The second is managing service dependencies at runtime. As mentioned before, a service oriented architecture is dynamic by design, so your implementation should be able to deal with this. Bundles can start in any order and any service can go away or be replaced by a dif ferent implementation at any point in time. OSGi itself of fers basic assistance for tracking services. You can track them yourself by registering as a service listener. A slightly more advanced way is to create a service tracker, which you can subsequently query, or have it notify you on changes. A third alternative is the service binder SBINDER, which uses XML component descriptors to specify the dependencies.

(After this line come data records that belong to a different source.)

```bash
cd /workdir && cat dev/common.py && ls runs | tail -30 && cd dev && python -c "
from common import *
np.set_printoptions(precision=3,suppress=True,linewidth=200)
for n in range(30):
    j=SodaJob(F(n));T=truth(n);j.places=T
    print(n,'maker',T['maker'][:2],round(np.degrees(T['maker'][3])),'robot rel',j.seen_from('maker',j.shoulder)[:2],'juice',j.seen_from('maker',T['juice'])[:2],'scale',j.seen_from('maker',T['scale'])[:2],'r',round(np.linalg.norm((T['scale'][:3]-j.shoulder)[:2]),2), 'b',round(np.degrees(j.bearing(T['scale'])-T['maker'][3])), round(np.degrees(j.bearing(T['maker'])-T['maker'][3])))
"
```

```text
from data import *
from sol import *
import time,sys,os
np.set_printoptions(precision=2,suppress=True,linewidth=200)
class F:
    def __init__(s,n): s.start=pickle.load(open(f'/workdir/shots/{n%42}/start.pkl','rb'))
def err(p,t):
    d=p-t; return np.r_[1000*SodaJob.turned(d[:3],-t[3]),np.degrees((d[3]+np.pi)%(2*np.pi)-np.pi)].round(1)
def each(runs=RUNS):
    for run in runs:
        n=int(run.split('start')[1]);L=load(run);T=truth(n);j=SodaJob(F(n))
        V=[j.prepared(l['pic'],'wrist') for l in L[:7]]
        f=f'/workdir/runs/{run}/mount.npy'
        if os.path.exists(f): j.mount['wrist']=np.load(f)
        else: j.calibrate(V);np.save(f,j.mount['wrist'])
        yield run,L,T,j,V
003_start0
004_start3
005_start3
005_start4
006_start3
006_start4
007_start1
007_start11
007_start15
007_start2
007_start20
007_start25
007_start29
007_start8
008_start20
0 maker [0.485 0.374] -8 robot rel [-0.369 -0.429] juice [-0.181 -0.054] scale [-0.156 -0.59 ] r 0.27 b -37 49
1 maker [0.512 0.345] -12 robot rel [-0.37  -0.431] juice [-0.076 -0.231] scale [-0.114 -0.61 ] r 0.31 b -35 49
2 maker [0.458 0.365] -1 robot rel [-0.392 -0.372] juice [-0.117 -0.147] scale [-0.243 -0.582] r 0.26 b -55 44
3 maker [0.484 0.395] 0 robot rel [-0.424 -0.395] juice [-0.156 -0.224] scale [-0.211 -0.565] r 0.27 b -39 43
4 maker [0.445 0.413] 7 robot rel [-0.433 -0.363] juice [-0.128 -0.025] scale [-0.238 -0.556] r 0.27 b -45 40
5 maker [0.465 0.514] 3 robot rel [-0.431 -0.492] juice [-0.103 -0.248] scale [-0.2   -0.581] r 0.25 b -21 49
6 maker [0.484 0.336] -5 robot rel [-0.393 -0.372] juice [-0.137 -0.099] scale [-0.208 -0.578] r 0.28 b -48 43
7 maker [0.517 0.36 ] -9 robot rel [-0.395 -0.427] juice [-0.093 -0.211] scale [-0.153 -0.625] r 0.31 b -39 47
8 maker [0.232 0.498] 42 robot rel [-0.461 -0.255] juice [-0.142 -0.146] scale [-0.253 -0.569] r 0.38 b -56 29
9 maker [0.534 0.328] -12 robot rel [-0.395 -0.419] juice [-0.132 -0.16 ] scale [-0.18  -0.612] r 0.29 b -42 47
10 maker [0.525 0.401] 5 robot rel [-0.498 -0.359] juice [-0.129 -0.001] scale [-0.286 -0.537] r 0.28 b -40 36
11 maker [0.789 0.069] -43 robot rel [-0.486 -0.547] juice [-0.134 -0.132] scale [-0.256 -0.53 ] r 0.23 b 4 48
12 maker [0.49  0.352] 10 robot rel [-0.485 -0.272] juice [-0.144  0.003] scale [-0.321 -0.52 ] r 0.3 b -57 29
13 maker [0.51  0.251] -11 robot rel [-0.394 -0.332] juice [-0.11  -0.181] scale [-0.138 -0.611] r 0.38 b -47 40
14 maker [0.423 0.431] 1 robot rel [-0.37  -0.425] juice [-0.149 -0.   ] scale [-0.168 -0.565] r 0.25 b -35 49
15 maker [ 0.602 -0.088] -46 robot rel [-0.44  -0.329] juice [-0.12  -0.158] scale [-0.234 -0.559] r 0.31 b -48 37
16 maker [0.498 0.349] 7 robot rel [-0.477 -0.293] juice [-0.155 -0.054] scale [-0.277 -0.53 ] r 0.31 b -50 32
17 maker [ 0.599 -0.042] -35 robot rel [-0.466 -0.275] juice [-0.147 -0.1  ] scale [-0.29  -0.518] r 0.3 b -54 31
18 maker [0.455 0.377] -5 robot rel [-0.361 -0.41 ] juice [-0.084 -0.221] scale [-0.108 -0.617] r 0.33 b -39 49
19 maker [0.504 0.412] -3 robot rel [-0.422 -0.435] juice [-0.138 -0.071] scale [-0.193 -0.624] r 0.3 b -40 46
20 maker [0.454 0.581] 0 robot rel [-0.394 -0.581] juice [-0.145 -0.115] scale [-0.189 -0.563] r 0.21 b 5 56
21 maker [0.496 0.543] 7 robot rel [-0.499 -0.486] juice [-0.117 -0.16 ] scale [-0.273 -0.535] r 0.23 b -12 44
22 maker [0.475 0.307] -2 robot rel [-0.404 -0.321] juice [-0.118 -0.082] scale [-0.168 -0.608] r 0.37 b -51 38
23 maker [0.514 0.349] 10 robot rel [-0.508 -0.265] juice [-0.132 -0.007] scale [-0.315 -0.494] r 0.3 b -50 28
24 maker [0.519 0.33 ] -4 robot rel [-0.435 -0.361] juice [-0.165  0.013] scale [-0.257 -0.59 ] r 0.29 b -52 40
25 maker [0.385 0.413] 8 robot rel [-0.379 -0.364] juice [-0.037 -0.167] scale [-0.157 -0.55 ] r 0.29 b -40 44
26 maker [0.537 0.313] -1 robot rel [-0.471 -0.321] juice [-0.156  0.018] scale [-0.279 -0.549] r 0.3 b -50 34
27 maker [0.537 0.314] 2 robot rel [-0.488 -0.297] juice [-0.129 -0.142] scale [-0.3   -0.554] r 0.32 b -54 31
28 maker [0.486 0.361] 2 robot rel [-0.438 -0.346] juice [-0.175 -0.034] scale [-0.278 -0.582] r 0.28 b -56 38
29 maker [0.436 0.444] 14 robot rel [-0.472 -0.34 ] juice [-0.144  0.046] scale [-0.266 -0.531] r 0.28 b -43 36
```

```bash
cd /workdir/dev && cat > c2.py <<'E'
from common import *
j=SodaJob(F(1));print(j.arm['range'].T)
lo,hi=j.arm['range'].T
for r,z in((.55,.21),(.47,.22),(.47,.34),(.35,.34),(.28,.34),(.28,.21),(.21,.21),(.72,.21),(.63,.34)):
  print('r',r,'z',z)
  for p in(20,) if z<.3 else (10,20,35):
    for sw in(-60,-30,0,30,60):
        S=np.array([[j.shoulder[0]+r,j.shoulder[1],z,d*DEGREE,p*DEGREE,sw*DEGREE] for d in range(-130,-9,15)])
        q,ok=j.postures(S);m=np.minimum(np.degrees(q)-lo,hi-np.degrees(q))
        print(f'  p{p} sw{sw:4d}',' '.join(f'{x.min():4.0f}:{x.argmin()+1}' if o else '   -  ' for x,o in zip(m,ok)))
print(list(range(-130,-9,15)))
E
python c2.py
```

In real implementations, you are probably going to track multiple services. Using service trackers in such a scenario has the tendency to result in dependency logic that is entangled in the implementation instead of being expressed in a declarative way, as can be seen in the code example in appendix C. Using a declarative way to specify dependencies has clear advantages when it comes to monitoring and managing them, a task that becomes more and more important in modern, federated, service oriented environments. This article presents a solution that allows you to just define the dependencies and let a dependency manager do all the hard work for you.

Goals

Two important goals drove the design of the dependency manager:

  1. Provide a clean separation between a service implementation and the "glue" that binds it to the OSGi framework. The service implementation should not have to contain any OSGi specific code.
  2. Minimize the amount of code that needs to be written. The specification and management of dependencies should be automated as much as possible, whilst still providing enough flexibility to customize the system.